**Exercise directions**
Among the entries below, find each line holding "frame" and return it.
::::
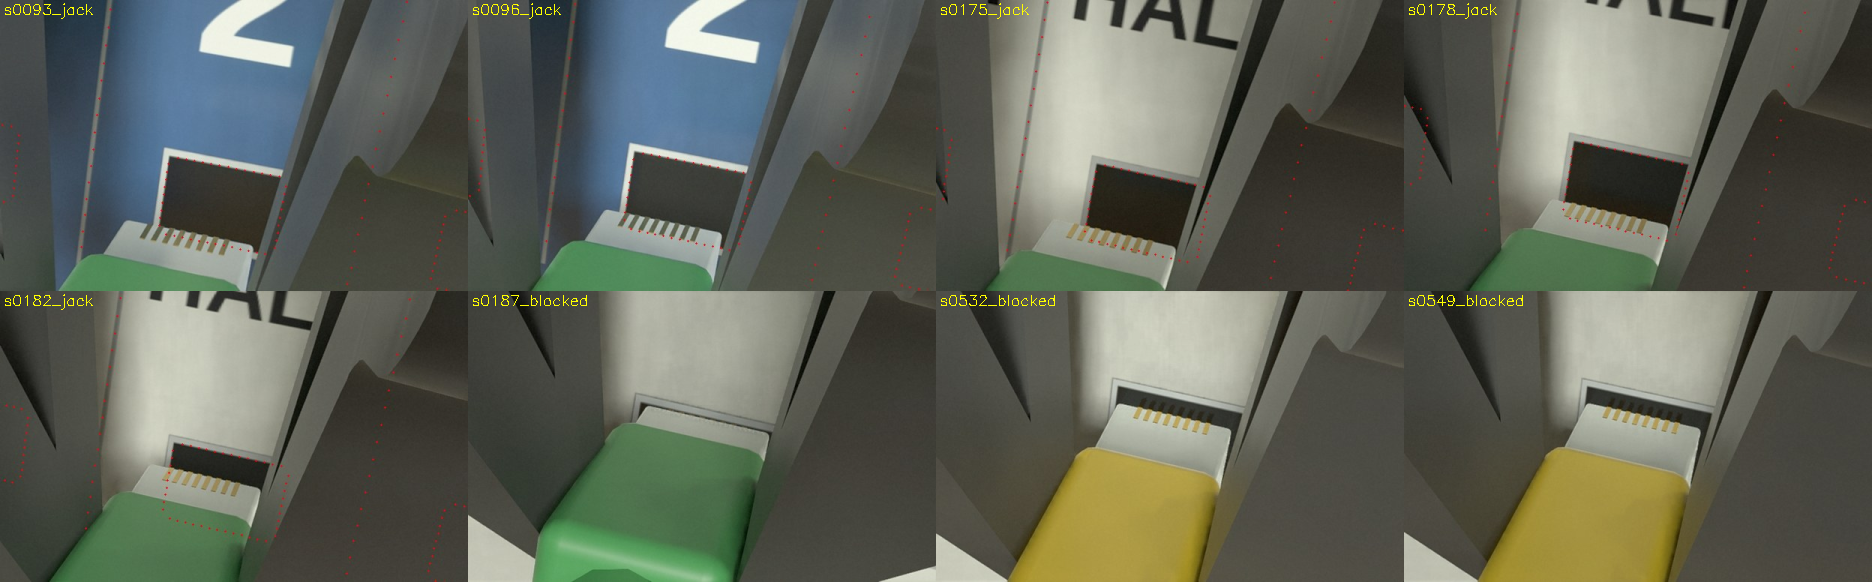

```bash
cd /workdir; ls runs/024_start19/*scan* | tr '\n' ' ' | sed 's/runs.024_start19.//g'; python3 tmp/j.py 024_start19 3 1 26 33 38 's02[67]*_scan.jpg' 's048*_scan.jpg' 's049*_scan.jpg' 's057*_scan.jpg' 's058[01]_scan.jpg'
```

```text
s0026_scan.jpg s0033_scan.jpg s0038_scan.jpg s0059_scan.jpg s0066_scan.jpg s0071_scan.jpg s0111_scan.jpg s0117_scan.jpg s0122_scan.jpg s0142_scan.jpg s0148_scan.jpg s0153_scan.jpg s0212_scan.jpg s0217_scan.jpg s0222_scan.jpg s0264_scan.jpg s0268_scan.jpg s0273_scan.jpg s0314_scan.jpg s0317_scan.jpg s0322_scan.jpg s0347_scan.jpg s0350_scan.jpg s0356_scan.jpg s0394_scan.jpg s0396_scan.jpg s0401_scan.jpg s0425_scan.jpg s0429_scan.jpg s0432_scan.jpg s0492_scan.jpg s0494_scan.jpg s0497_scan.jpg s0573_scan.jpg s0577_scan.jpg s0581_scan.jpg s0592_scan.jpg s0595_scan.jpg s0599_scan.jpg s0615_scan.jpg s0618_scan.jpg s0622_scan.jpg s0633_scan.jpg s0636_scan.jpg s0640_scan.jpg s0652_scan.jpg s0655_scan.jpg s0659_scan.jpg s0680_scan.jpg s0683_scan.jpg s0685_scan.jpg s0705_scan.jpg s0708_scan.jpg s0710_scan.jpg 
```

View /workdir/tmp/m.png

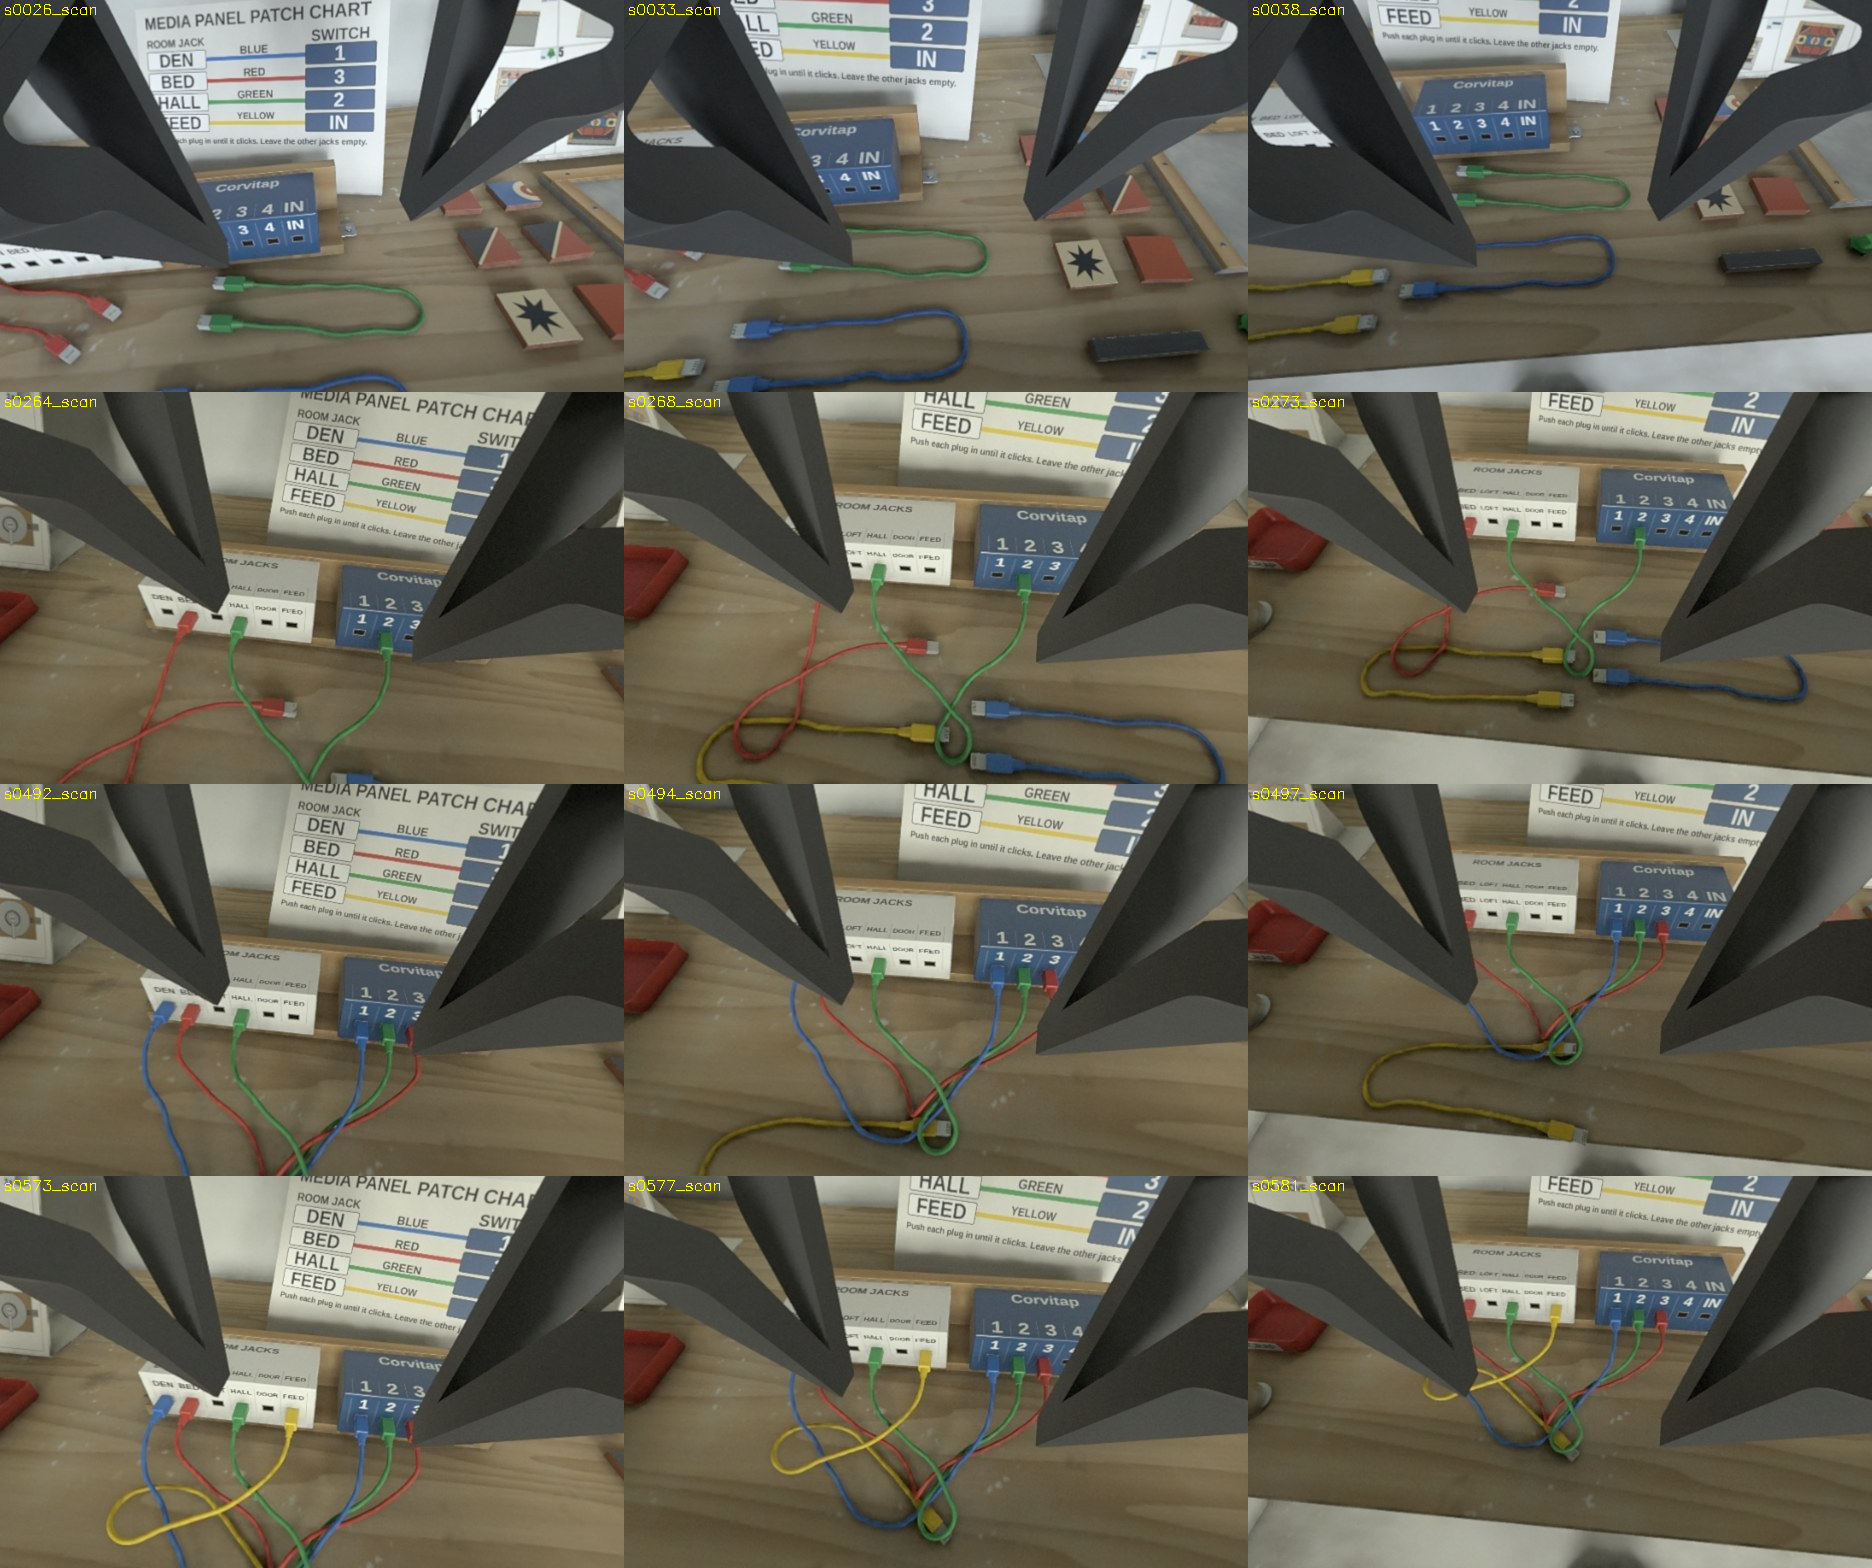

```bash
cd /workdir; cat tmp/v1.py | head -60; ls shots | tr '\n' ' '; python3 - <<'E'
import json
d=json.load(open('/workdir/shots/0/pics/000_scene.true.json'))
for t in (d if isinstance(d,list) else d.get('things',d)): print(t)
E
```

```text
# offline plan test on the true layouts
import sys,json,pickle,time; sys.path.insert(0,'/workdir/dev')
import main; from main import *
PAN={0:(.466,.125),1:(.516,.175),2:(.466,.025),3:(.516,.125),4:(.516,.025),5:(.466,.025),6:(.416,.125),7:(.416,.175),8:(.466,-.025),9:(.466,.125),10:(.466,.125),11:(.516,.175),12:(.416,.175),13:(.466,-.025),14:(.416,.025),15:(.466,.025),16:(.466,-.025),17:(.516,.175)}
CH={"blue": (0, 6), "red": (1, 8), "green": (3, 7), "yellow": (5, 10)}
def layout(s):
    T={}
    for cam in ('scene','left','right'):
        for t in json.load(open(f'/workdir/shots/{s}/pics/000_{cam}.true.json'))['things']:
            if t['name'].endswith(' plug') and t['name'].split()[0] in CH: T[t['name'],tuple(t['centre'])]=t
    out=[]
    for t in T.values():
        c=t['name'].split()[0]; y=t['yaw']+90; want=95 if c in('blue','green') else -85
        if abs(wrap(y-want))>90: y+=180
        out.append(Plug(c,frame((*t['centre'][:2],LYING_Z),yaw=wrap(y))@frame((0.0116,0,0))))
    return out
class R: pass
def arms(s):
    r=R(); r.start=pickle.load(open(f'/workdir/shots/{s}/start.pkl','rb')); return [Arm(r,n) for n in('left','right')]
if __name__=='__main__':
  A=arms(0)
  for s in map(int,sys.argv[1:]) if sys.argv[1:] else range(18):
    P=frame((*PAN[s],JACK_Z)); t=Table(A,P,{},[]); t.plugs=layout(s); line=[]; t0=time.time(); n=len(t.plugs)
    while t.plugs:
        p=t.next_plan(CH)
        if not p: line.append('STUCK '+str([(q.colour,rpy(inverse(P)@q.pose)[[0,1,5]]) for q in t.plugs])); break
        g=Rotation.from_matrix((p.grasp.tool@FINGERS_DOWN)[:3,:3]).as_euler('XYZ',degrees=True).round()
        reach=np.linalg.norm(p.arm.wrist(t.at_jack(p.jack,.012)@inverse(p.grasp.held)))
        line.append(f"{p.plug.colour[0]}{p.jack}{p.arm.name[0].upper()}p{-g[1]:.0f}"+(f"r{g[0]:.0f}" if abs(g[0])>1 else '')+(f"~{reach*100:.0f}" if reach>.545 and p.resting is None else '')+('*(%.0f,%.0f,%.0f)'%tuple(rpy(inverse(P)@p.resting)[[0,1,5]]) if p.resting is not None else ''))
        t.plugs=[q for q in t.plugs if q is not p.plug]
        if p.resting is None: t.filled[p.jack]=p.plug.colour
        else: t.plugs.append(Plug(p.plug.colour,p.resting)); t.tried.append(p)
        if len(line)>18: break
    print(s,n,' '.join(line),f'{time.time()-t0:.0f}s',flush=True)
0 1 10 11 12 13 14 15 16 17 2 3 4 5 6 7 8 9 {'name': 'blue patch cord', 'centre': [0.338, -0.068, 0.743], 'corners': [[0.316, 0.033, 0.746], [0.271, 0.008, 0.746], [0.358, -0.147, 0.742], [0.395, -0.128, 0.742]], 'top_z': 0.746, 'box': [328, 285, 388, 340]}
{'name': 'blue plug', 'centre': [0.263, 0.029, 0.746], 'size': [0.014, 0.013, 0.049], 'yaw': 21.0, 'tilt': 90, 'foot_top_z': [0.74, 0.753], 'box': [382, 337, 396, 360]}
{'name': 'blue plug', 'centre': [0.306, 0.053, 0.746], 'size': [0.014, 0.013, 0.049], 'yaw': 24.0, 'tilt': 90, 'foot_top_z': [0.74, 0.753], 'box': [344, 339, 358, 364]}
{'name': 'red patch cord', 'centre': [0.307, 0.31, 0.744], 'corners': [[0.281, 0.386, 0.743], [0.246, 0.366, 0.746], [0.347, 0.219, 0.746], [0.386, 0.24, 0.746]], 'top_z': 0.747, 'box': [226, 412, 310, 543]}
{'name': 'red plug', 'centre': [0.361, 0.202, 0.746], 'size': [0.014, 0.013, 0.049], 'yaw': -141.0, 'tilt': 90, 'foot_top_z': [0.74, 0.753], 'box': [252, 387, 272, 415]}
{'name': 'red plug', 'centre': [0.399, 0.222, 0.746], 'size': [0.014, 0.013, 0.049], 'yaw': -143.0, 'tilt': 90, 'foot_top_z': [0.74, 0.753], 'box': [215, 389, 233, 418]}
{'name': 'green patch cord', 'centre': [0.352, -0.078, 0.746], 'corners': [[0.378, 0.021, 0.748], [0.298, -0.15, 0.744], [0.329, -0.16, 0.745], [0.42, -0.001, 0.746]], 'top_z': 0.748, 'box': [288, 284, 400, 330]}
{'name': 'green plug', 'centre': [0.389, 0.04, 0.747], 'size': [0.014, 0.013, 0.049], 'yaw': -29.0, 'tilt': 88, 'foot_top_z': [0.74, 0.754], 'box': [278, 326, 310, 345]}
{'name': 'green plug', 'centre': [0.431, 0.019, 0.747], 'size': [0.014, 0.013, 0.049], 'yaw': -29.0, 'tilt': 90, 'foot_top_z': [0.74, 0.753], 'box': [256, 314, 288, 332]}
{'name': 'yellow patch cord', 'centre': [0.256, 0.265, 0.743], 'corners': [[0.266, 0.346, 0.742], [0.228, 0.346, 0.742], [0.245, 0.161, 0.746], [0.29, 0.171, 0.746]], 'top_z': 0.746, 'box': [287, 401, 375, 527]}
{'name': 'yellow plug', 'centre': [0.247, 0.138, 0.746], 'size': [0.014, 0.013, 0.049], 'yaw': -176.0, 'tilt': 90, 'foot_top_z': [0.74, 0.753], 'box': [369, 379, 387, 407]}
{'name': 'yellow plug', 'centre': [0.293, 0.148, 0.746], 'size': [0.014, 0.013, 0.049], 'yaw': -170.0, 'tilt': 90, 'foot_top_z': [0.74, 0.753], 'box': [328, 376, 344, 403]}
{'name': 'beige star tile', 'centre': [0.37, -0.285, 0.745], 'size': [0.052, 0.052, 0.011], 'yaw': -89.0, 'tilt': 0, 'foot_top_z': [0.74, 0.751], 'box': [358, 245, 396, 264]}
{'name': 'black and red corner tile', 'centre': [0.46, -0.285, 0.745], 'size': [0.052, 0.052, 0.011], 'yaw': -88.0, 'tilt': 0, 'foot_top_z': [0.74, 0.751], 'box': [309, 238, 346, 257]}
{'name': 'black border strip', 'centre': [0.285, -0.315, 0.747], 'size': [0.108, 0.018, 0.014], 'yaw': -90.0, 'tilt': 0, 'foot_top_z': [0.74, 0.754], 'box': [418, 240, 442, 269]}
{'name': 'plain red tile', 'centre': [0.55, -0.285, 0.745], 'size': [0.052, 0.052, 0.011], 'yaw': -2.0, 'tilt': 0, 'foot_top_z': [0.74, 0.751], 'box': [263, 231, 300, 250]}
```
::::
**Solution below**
        out.append(Plug(c,frame((*t['centre'][:2],LYING_Z),yaw=wrap(y))@frame((0.0116,0,0))))
    P=frame((*PAN[s],JACK_Z)); t=Table(A,P,{},[]); t.plugs=layout(s); line=[]; t0=time.time(); n=len(t.plugs)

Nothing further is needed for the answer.